Transkript
Economiser oui, mais au bon endroit
Pendant que la politique tente désespérément de faire gober par la population le projet «managed care», elle rate des chances réelles de faire des économies dans la santé publique. Un changement de paradigme s’impose.
HANS-ULRICH BÜRKE
Le Conseil national et le Conseil des Etats ont été réélus le 23 octobre dernier. De nombreuses questions complexes attendent les nouveaux parlementaires dans le domaine de la santé publique. Il s’agit en particulier de prendre quelques options fondamentales. La santé publique suisse doit-elle évoluer vers une économie planifiée ou laissera-t-on davantage jouer les mécanismes du marché? La FMP continuera de chercher activement le contact avec la politique durant cette nouvelle législature et s’efforcera de faire valoir les besoins des médecins de famille indépendants dans le débat politique.
Des produits médicaux comme des prothèses de hanche et de genou, des valvules ou des cathèdres de cœur, des lentilles oculaires, et cétéra coûtent en Suisse deux à trois fois plus cher que dans les pays voisins. Ce constat vaut aussi bien pour les produits fabriqués en Suisse que pour les importations. Il existe des produits concurrents moins chers dans la majorité des cas. Il serait donc parfaitement possible de faire marcher la concurrence – pourtant personne ne le fait.
Des milliards pour des produits médicaux trop chers Les hôpitaux publics doivent en fait ouvrir un concours d’offres pour acheter ces produits. Mais aucun hôpital ne respecte cette règlementation et ne met au concours public ses acquisitions. On préfère acheter un produit plus cher que de s’en tenir aux prescriptions légales. Ni le Conseil fédéral, ni les assurances-maladie, ni les gouvernements cantonaux n’interviennent. Ces comportements illégaux sont tolérés et des produits aux prix surfaits sont payés avec l’argent des payeurs de primes et des contribuables. La solution de ce problème est pourtant simple:
❖ Les produits achetés par un hôpital public, qui n’a pas mis ces acquisitions au concours, sont illégaux. Organes d’exécution de la Confédération, les assureurs en assurance-maladie n’indemnisent plus les hôpitaux pour les produits achetés illégalement.

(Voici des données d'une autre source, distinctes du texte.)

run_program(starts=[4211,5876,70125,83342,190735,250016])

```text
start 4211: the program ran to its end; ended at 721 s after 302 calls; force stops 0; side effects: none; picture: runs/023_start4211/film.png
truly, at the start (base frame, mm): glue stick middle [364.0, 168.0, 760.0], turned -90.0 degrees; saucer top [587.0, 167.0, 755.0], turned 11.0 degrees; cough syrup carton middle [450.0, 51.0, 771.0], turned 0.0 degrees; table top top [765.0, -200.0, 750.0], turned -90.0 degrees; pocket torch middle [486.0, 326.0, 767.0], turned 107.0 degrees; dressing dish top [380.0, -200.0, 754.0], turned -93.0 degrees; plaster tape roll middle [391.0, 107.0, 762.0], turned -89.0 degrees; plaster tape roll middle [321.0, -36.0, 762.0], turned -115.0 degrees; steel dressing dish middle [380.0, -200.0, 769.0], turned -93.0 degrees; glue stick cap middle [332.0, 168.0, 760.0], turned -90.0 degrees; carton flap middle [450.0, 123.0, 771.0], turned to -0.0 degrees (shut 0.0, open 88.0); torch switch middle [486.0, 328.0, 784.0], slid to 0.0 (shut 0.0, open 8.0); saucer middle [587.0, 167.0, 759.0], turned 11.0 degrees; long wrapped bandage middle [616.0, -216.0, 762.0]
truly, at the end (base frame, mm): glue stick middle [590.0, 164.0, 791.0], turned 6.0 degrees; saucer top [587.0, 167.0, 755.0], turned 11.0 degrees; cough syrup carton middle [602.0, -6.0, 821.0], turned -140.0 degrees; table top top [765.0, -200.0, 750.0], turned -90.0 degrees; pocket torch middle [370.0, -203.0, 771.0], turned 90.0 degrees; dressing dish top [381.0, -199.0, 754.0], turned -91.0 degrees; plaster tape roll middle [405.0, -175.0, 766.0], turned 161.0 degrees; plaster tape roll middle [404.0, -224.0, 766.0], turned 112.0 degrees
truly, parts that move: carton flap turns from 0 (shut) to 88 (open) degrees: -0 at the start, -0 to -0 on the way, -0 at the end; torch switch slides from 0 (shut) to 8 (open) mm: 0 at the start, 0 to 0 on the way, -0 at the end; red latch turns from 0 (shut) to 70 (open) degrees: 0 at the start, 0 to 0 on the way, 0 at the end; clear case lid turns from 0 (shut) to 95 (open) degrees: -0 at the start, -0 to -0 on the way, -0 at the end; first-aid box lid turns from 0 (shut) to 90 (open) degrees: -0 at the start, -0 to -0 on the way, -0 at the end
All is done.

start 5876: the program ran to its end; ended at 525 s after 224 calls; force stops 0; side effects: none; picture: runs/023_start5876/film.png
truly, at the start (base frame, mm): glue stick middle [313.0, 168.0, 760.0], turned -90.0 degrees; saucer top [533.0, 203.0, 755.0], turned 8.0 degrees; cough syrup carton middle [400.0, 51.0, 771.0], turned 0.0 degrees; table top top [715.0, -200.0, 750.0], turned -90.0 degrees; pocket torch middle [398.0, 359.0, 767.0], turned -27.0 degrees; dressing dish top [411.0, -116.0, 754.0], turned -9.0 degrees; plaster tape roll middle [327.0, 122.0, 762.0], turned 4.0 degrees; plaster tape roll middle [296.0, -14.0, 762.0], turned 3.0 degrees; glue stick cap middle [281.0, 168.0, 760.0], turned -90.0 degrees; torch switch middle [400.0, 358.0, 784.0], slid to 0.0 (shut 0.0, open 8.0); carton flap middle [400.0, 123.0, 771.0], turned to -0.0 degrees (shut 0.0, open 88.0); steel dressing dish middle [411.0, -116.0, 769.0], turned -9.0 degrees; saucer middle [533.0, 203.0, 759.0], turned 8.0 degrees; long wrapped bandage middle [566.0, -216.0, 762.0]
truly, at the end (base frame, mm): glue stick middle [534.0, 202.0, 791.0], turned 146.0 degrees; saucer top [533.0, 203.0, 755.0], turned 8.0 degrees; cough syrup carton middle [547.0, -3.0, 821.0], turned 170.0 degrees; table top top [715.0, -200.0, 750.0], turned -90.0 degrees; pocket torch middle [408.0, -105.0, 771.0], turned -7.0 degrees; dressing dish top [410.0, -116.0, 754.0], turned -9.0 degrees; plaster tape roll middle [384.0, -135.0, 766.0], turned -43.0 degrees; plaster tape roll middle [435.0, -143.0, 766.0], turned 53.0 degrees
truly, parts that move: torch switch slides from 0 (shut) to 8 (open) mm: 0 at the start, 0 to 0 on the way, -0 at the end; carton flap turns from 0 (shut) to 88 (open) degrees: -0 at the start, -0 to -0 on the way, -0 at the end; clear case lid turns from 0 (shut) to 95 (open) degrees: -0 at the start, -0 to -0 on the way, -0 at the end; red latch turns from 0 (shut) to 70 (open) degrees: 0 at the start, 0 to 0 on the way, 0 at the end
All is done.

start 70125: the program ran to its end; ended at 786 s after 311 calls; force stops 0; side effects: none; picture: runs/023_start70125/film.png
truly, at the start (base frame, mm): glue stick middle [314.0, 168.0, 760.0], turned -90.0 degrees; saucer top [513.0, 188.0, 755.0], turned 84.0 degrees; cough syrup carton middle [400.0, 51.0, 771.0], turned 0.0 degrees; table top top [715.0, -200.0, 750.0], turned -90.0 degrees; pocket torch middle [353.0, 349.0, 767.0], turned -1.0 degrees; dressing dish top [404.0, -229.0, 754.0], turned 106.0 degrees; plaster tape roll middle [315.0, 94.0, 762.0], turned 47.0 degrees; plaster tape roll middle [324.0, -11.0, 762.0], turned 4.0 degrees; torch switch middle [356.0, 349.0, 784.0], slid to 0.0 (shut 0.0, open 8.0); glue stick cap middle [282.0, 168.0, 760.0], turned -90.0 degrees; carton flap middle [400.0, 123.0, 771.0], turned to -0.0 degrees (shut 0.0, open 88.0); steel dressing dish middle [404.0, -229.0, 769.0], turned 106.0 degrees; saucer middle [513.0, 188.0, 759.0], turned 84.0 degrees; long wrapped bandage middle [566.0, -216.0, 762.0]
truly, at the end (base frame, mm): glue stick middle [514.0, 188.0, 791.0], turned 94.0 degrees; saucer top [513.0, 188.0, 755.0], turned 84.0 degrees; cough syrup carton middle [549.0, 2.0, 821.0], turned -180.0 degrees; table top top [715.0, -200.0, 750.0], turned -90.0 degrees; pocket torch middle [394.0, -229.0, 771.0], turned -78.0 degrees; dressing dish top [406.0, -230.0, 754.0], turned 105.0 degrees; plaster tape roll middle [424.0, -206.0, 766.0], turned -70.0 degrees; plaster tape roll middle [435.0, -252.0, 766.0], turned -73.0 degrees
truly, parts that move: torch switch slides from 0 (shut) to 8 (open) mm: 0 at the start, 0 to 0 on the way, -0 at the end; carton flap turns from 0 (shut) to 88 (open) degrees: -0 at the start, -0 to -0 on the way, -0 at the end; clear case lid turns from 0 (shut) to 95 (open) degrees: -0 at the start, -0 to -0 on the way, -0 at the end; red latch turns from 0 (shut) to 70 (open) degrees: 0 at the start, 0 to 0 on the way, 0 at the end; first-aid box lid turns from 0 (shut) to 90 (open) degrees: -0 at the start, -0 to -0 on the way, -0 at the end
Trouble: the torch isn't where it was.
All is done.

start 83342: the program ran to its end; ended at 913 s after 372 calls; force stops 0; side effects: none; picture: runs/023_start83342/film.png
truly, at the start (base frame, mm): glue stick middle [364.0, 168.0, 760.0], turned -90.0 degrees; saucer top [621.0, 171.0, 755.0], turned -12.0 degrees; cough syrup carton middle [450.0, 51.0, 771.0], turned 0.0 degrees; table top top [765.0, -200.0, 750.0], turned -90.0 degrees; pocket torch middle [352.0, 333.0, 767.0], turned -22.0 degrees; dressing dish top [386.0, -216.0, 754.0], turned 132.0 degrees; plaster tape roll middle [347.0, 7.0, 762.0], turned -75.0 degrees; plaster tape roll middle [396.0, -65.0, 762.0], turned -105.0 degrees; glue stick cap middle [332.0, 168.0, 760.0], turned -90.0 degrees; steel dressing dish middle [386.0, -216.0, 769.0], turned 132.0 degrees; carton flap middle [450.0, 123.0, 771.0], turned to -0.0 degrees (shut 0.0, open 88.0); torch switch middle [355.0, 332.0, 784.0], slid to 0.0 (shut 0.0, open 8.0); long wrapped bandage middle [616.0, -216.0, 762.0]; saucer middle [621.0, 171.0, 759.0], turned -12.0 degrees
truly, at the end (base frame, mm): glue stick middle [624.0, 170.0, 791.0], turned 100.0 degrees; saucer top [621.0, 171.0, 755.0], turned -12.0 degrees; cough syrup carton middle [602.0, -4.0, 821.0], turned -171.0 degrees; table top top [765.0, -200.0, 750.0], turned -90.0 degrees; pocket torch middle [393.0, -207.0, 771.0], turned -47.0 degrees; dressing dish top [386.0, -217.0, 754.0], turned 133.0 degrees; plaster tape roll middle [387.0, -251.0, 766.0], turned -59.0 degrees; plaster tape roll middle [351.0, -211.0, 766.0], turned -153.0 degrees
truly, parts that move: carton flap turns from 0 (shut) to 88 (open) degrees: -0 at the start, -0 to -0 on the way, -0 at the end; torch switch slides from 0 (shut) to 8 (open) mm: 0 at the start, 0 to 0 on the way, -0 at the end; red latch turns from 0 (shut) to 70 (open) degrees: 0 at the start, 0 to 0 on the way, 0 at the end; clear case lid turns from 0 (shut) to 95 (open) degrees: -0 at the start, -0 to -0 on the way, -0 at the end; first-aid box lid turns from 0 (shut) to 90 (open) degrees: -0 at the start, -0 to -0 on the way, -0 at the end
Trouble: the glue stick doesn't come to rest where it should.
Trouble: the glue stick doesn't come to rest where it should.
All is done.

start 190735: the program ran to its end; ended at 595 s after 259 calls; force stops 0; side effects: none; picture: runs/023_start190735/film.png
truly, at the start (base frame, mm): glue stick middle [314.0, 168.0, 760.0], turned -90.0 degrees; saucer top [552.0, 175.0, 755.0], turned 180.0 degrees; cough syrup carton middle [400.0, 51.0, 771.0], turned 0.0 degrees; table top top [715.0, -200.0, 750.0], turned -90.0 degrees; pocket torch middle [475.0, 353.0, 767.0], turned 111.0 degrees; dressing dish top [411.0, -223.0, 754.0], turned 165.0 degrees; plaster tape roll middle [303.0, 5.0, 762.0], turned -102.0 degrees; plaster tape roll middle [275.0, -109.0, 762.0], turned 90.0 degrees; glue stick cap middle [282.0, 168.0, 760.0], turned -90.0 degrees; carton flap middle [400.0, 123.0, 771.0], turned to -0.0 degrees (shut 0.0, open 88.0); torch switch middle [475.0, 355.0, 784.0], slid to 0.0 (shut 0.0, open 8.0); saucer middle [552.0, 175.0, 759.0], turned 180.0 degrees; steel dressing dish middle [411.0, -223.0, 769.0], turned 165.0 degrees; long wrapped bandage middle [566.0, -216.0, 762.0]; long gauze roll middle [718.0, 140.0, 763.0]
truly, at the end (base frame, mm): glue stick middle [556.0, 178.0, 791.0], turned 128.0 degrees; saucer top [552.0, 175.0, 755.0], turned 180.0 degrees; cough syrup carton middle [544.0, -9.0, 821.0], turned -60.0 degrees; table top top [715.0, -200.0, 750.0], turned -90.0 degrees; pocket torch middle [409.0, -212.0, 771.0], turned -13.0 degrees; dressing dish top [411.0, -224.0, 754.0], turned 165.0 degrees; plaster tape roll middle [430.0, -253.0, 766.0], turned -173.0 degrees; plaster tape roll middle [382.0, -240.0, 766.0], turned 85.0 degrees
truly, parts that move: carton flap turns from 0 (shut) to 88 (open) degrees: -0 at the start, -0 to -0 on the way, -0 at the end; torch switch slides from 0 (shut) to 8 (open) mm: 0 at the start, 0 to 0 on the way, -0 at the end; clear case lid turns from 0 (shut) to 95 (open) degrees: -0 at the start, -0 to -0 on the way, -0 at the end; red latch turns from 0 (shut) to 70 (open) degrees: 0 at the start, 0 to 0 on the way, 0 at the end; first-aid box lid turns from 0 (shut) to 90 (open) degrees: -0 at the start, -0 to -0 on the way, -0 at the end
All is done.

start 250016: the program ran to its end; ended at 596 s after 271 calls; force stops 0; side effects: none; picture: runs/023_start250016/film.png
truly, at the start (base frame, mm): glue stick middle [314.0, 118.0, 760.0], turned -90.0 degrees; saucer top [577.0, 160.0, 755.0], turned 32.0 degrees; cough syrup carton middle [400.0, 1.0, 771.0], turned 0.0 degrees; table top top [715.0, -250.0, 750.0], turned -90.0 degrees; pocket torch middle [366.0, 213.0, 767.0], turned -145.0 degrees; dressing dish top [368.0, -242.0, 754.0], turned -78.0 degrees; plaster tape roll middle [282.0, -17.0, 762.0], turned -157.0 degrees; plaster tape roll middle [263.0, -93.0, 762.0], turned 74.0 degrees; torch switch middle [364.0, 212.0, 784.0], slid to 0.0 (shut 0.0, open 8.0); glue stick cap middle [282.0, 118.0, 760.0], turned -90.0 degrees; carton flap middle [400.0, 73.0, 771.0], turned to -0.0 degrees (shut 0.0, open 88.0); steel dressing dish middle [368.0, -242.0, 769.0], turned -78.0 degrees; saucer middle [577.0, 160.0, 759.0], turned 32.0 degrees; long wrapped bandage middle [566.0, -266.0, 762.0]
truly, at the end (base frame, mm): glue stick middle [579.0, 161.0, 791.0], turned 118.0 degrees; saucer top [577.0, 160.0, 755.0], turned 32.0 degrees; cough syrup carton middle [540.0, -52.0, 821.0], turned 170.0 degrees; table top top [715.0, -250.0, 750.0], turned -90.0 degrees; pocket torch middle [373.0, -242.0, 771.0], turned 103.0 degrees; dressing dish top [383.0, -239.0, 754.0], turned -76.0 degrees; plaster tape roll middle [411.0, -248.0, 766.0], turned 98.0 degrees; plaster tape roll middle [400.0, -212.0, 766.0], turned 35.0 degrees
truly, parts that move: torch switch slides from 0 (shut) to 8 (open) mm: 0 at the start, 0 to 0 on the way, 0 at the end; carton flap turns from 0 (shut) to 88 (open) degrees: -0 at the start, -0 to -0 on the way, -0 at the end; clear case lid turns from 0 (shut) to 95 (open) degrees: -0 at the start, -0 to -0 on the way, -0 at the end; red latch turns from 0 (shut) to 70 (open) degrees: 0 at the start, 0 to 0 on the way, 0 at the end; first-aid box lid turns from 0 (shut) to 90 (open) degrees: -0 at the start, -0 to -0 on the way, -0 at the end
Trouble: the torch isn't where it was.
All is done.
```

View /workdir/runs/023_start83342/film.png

❖ Dans la procédure de fixation des tarifs il n’est plus tenu compte pour les produits médicaux (y compris les médicaments) des prix d’achat suisses effectifs des hôpitaux, mais des prix comparatifs étrangers. Un hôpital qui ne veut ou ne peut pas s’approvisionner à ces prix doit en subir les conséquences. Les hôpitaux apprendront très vite.
Trop de personnel et productivité insuffisante Alors que dans les hôpitaux zurichois, le coût moyen d’un cas stationnaire est de 9500 francs, les hôpitaux bernois comptent environ 9900 francs. Les hôpitaux des cantons d’Argovie, de Soleure, Bâle-Ville, Bâle-Campagne et de St-Gall coûtent tout aussi cher. En revanche, les hôpitaux thurgoviens et de certains cantons de Suisse centrale travaillent à moindre prix que les zuri-
chois. Depuis des années les cantons plus chers maintiennent à coup de centaines de millions de francs d’argent des contribuables leurs structures hospitalières inefficaces et empêchent ainsi des adaptations structurelles. C’est à cause de ces structures inefficaces qu’il faut faire venir davantage de maind’oeuvre étrangère ou former des collaborateurs supplémentaires, ce qui augmente les coûts d’opportunité de la santé publique. Les parlements cantonaux pourraient pourtant intervenir rapidement: ❖ Une benchmark existe. Les compa-
raisons sont transparentes. Les parlements des cantons ayant des hôpitaux plus chers alignent à l’avenir leurs budgets sur ceux des cantons moins chers. Les hôpitaux seront contraints d’augmenter rapidement leur productivité et leur efficience.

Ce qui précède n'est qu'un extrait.